History
The overwhelming usefulness of named_scope is common knowledge in the Rails community. Named scopes are so useful that you want to use them everywhere, and that’s when you begin to encounter one of their frustrations: while they are quite easy to write and use, they are not always so easy to re-use.
Most of the time, reuse is provided by the (also overwhelmingly useful) chaining feature of named scopes. If you want to use a named scope in an association (has_one, has_many, or belongs_to), you can simply define the association and then chain the scope to it, optionally defining a method to access it if you will be using it often. For example, if you have a named scope published_in_month on the Post class that finds all posts published in a given month, and the User class has_many posts, then the code to find all posts for a given user written in a given month is simply
user.posts.published_in_month(month)
If you want to combine two named scopes together, again, you can just chain them (again optionally defining a new method — in this case a class method).

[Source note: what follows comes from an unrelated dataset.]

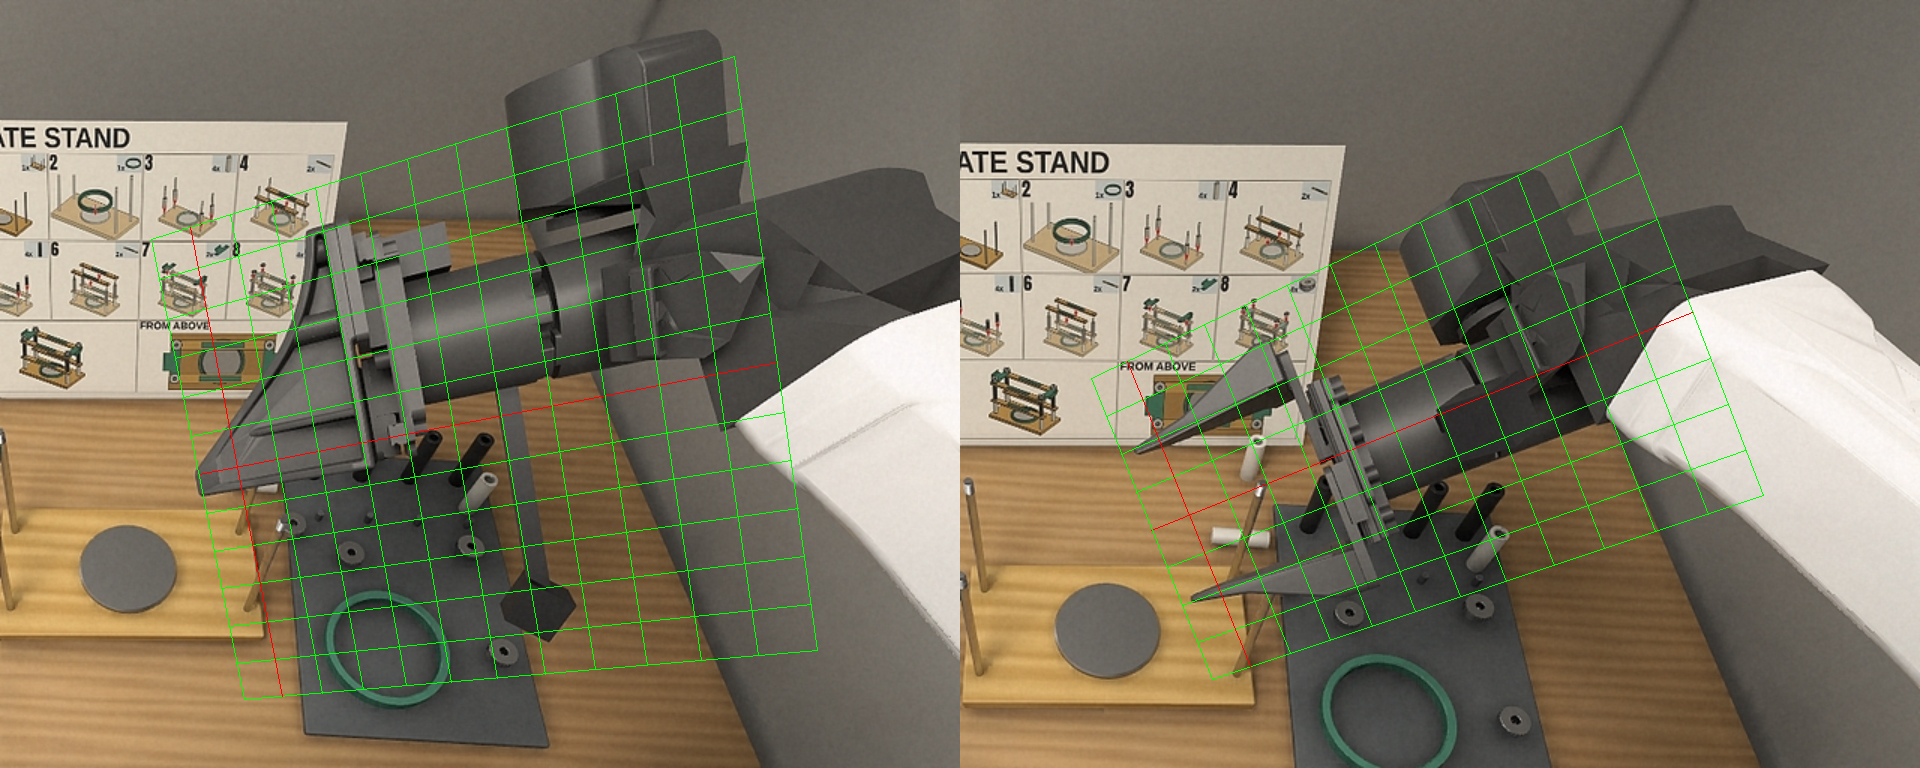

If Post has another named scope with_comments that returns posts with comments, then the following code finds all posts published in a given month that have comments:
Post.published_in_month(month).with_comments
So far, so very good. But what if you want to define a named scope that reuses a named scope not for the given class, but for one of its associations? To be more precise, what if you have a named scope published_in_month on the Post class that finds all posts published in a given month, and the User class has_many posts, and you want to write a named scope on User to find all users who have posts published in a given month? Sure, you can do
(Post.published_in_month(month).collect {|post| post.user}).uniq
but that’s a little harder to read — and is not itself a named scope, and thus doesn’t get executed as a single query and doesn’t have the nice features of named scopes such as chaining.
This problem came up emphatically in some code I was writing recently. In our system, many objects belongs to a user, a user has many addresses that include a travel radius, and an address may be within the range of a given lat/lng point. The SQL to calculate whether an address is in-range is pretty messy, as you’d expect, and it was showing up all over the code. I refactored to put it in a named scope in_range on Address, but what I really needed was a named scope to find all objects whose addresses (through their user) were within range of a given specific address, and there wasn’t a clean way to reuse the named scope on Address. And from that need was born this plugin, associated_named_scope.
Note: While looking around online to see if there was already such a thing available, I discovered that this request had been made before [discussion now moved here]. This plugin doesn’t exactly provide the syntax as requested there, but it does provide the same functionality.
The plugin
associated_named_scope is a Rails plugin that, quite simply, allows (re)using named scopes on child associations to define named scopes in the parent classes. It is available at
http://github.com/Mechaferret/associated_named_scope
Usage
associated_named_scope adds a new option :association to named_scope, which expects two suboptions:
- :source — the source association for the child named scope. You can specify nested associations using standard hash syntax (e.g., {:user=>:addresses} for the addresses of the user of the current model).
- :scope — the named scope itself. You can specify arguments to the scope by using an array [:scope_name, arg1, ...]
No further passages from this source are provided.